Entangled Sensor-Networks for Dark-Matter Searches

The hypothetical axion particle (of unknown mass) is a leading candidate for dark matter (DM). Many experiments search for axions with microwave cavities, where an axion may convert into a cavity photon, leading to a feeble excess in the output power of the cavity. Recent work [Backes et al., Nature 590, 238 (2021)] has demonstrated that injecting squeezed vacuum into the cavity can substantially accelerate the axion search. Here, we go beyond and provide a theoretical framework to leverage the benefits of quantum squeezing in a network setting consisting of many sensor cavities.

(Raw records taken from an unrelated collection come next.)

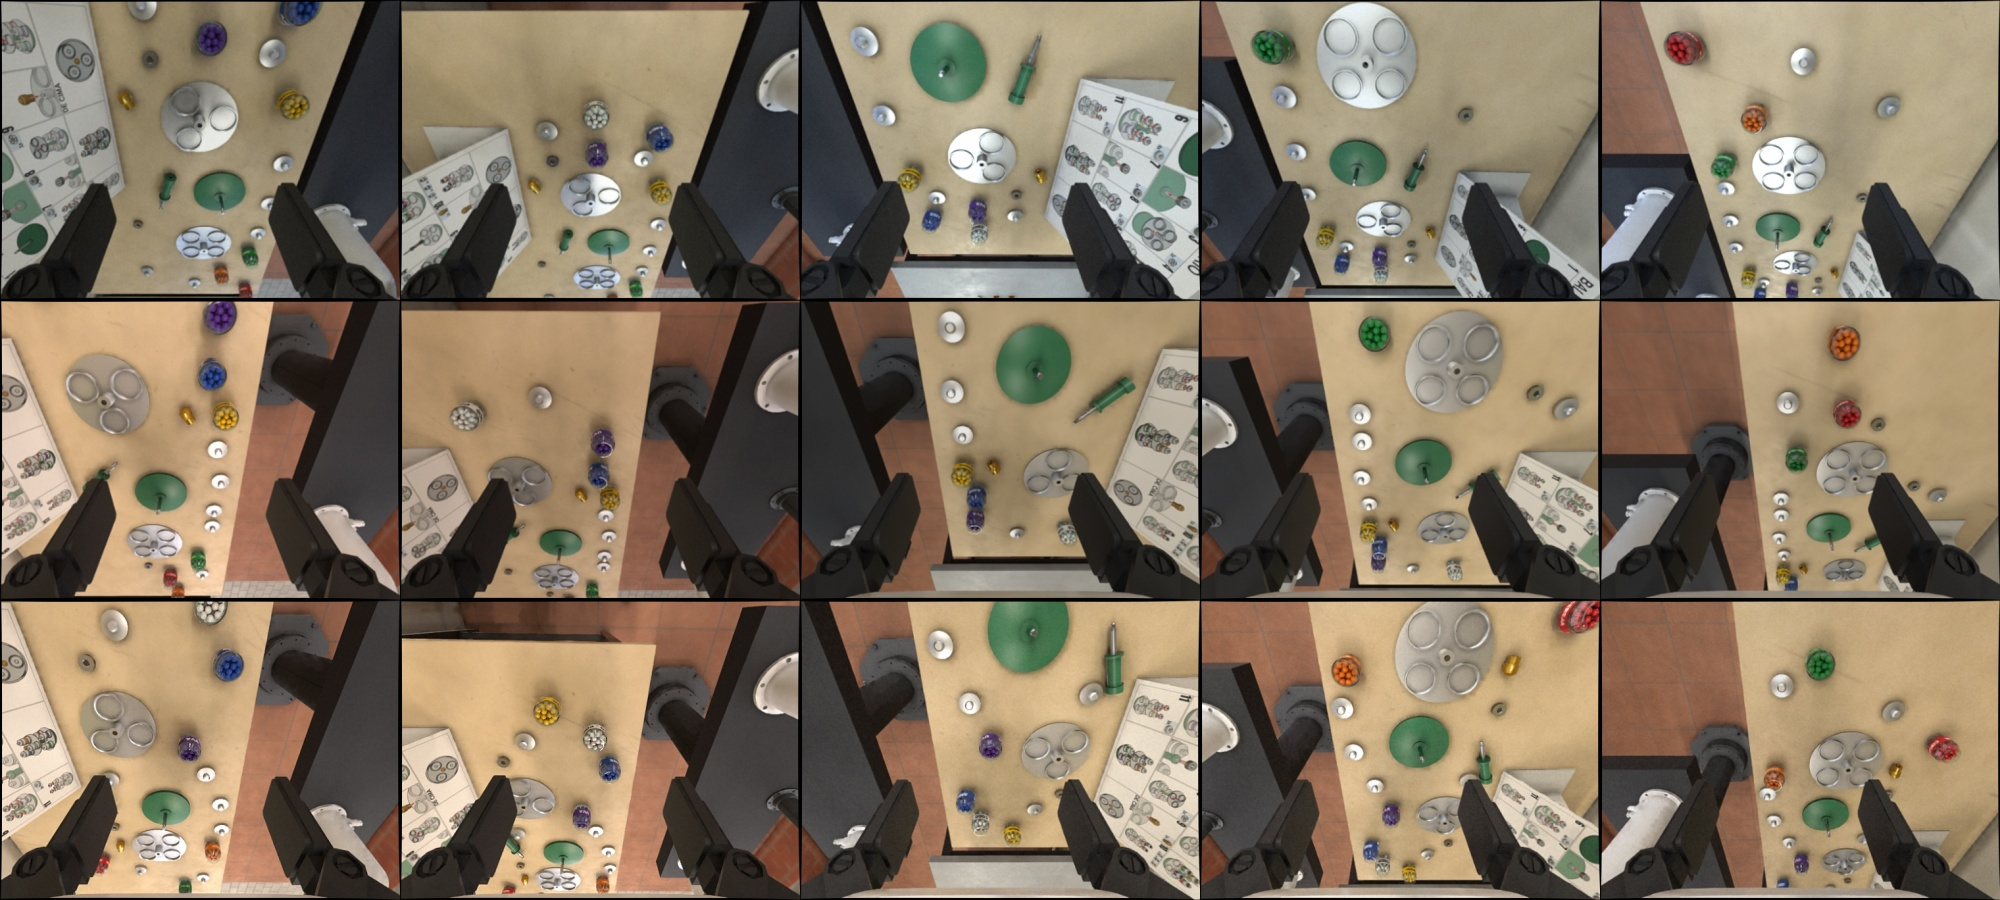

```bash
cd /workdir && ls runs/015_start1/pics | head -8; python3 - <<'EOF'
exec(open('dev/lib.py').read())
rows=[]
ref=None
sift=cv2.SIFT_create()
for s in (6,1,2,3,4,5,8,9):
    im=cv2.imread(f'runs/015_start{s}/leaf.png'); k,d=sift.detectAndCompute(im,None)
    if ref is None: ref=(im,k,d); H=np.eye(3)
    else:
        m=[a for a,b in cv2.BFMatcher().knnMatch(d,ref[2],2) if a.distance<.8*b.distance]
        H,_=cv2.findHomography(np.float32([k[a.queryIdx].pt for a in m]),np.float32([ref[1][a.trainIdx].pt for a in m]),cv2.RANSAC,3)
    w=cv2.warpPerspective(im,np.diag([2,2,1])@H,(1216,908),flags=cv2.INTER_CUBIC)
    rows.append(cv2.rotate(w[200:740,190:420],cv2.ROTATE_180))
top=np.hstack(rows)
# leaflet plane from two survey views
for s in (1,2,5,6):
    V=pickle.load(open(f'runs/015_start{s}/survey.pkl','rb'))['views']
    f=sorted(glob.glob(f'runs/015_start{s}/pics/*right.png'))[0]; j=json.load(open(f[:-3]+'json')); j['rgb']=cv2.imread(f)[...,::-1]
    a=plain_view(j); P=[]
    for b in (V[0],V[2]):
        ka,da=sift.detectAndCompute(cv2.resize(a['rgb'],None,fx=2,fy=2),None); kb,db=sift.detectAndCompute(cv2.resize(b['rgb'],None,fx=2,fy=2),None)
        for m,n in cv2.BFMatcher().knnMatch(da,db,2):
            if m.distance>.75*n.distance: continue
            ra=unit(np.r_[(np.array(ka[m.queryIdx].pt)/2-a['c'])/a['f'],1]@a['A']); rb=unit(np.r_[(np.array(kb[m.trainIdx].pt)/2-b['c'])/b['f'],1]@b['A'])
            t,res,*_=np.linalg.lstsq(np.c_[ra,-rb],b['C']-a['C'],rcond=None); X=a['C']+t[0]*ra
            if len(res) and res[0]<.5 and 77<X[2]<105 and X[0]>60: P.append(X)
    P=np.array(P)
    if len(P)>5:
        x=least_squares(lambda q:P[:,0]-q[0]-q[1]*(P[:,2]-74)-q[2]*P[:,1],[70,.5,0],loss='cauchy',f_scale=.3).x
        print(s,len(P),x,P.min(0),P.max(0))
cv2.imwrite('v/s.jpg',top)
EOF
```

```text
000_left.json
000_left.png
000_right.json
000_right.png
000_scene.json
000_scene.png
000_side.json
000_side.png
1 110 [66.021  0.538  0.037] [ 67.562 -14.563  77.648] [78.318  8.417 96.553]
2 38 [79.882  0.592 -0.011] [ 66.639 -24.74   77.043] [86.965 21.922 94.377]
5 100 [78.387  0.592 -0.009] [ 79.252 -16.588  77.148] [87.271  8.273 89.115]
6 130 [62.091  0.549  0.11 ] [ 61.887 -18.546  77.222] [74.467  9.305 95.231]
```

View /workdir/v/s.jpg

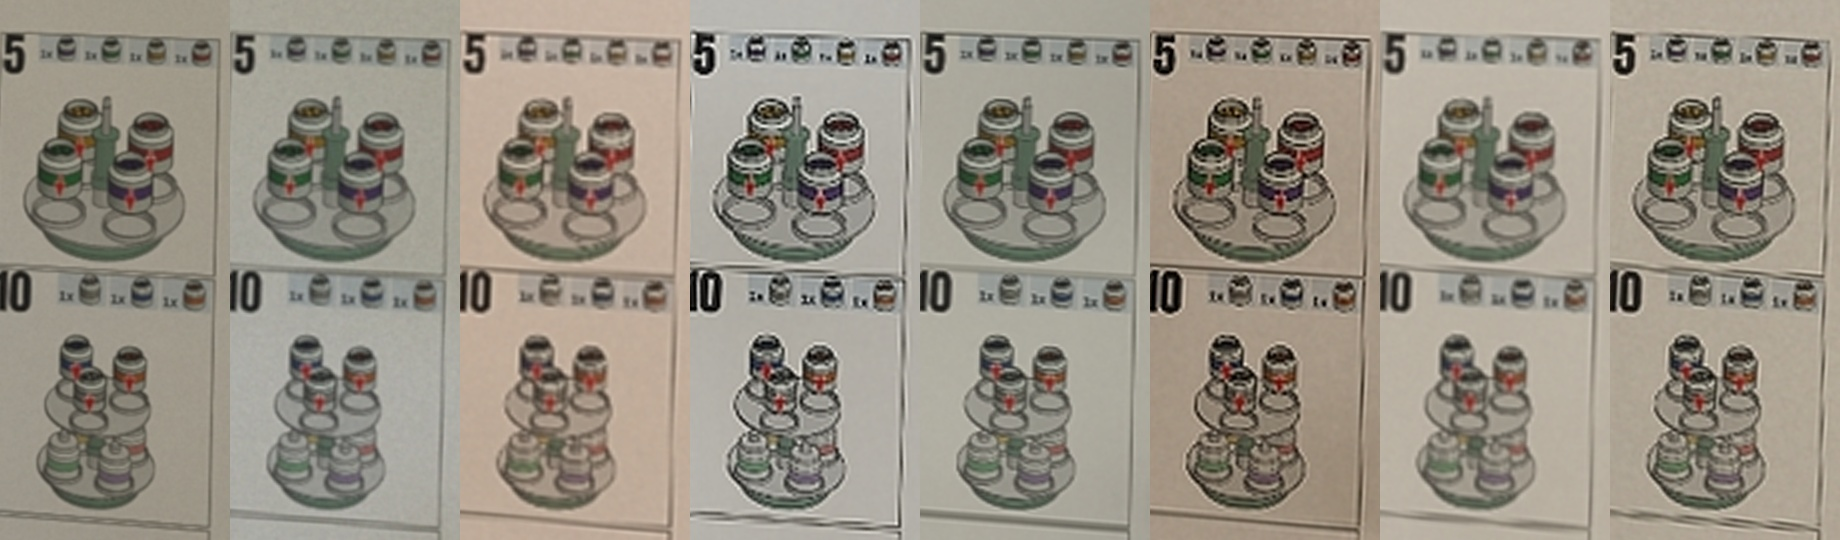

By forming a local sensor network, the signals among the cavities can be combined coherently to boost the axion search. Furthermore, injecting multipartite entanglement across the cavities-generated by splitting a squeezed vacuum-enables a global noise reduction. We explore the performance advantage of such a local, entangled sensor network, which enjoys both coherence between the axion signals and entanglement between the sensors. Our analyses are pertinent to next-generation DM-axion searches aiming to leverage a network of sensors and quantum resources in an optimal way. Finally, we assess the possibility of using a more exotic quantum state, the Gottesman-Kitaev-Preskill (GKP) state. Despite a constant-factor improvement in the scan time relative to a single-mode squeezed state in the ideal case, the advantage of employing a GKP state disappears when a practical measurement scheme is considered.

Automated summary

This study demonstrates the potential of injecting squeezed vacuum into a network of sensor cavities to accelerate axion searches and provides a theoretical framework to optimize the search using quantum entanglement and coherence. The feasibility of using GKP states is also evaluated, highlighting the limitations in practical measurement schemes.